De Lettonie : Metal, de Jānis Joņevs (Gaïa, 2016, traduit par Nicolas Auzonneau), suit le destin de Janis et de sa bande : « Dans une Lettonie en transition après l’effondrement de l’Union soviétique, une jeunesse aventureuse s’enflamme pour la culture alternative et le rock metal » (Lauréat 2014).

De Slovaquie : Scènes de la vie de M., de Svetlana Žuchová (Le Ver à Soie, 2019, traduit par Diana Jamborova Lemay) : roman de la perte et du deuil, et de la reconstruction de soi, entre Vienne et Bratislava (Lauréate 2015).

Et aussi : Cafe Hyène, de Jana Beňová (Le Ver à Soie, 2015, traduit par Diana Jamborova Lemay), « mosaique atypique d’observations, de perceptions, de réflexions et de souvenirs » autour d’Elza, de son amie Rebeka et de leurs deux compagnons, Ian et premierseptembre_0Elfman. (Lauréate 2012).

Et aussi : C’est arrivé un premier septembre, de Pavol Rankov (Gaïa Editions, 2019, traduit par Michel Chasteau) : à partir du 1er septembre 1938, « l’histoire intime [de] trois jeunes garçons, puis [de] trois hommes, incarne les remous de la grande Histoire jusqu’en 1968 » (Lauréat 2009).

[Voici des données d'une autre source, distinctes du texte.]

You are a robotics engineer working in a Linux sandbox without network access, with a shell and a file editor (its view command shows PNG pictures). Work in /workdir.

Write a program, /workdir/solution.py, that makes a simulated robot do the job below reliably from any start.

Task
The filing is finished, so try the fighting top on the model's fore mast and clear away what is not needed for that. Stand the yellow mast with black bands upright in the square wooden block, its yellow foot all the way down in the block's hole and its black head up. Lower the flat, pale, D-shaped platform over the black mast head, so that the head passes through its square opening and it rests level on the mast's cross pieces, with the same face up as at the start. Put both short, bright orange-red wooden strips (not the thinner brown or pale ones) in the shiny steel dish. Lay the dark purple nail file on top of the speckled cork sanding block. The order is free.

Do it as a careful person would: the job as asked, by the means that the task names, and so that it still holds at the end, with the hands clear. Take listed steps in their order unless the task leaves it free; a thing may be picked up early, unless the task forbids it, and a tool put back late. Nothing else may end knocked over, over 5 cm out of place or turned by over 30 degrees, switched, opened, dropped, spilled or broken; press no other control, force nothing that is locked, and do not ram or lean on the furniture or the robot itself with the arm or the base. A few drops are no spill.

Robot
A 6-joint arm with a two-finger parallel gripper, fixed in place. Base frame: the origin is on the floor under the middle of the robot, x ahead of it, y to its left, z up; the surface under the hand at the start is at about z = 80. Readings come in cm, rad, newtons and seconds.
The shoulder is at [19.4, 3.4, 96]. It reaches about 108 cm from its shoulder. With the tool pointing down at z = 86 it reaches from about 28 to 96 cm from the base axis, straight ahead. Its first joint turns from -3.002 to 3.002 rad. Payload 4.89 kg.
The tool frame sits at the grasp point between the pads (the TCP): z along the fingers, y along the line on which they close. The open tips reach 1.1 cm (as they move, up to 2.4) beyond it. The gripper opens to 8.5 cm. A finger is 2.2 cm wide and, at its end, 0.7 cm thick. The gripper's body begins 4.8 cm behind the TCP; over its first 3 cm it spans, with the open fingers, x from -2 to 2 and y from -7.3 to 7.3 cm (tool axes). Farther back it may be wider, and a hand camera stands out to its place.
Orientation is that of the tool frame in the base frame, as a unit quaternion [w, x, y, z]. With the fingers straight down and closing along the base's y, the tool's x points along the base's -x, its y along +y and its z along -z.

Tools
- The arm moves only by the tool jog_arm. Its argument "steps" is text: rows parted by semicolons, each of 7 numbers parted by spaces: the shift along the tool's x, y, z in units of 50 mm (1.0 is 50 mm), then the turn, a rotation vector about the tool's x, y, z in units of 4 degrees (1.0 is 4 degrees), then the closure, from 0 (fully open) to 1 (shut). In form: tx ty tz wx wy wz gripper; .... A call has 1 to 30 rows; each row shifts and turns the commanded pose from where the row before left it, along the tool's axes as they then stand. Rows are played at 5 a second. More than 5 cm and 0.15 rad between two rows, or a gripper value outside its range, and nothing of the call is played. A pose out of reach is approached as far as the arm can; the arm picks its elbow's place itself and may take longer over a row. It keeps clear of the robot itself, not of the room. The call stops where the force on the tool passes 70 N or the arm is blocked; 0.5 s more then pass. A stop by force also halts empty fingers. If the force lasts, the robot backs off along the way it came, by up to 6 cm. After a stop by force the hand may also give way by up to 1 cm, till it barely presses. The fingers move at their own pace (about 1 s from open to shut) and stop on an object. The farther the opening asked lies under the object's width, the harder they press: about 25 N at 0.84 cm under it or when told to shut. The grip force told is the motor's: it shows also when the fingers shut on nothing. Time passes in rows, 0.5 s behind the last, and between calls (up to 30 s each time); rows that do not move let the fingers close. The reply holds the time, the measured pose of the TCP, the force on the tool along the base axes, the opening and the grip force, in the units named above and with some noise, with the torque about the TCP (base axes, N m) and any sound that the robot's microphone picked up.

D’Autriche : Un jour j’ai dû marcher dans l’herbe tendre, de Carolina Schutti (Le Ver à Soie, 2018, traduit par Jacques Duvernet) : « Un village dans l’ombre et une tante qui ne parle pas du passé : c’est dans ce monde que, du jour au lendemain, Maïa se retrouve plongée. Avec la mort prématurée de sa mère biélorussienne, c’est aussi sa langue qui se perd. » (Lauréate 2015).

Du Monténégro : Arcueil, d’Aleksandar Becanovic (éditions Do, 2019, traduit par Alain Cappon), relecture sous plusieurs perspectives du scandale de « l’affaire Arcueil », impliquant un certain marquis de Sade (Lauréat 2017).

D’Estonie : Le pèlerinage, de Tiit Aleksejev (éditions Intervalles, 2018, traduit par Jean Pascal Ollivry). « Le vieux jardinier d’un couvent du sud de la France évoque sa jeunesse passée puis son départ pour Jérusalem au sein de la première croisade. » (Lauréat 2010)

De République tchèque : Nami, de Bianca Bellova (Mirobole, 2018, traduit par Christine Laferrière), « l’histoire d’un jeune garçon qui grandit sur les rives d’un lac en train de s’assécher, quelque part au bout du monde… » (Lauréate 2017).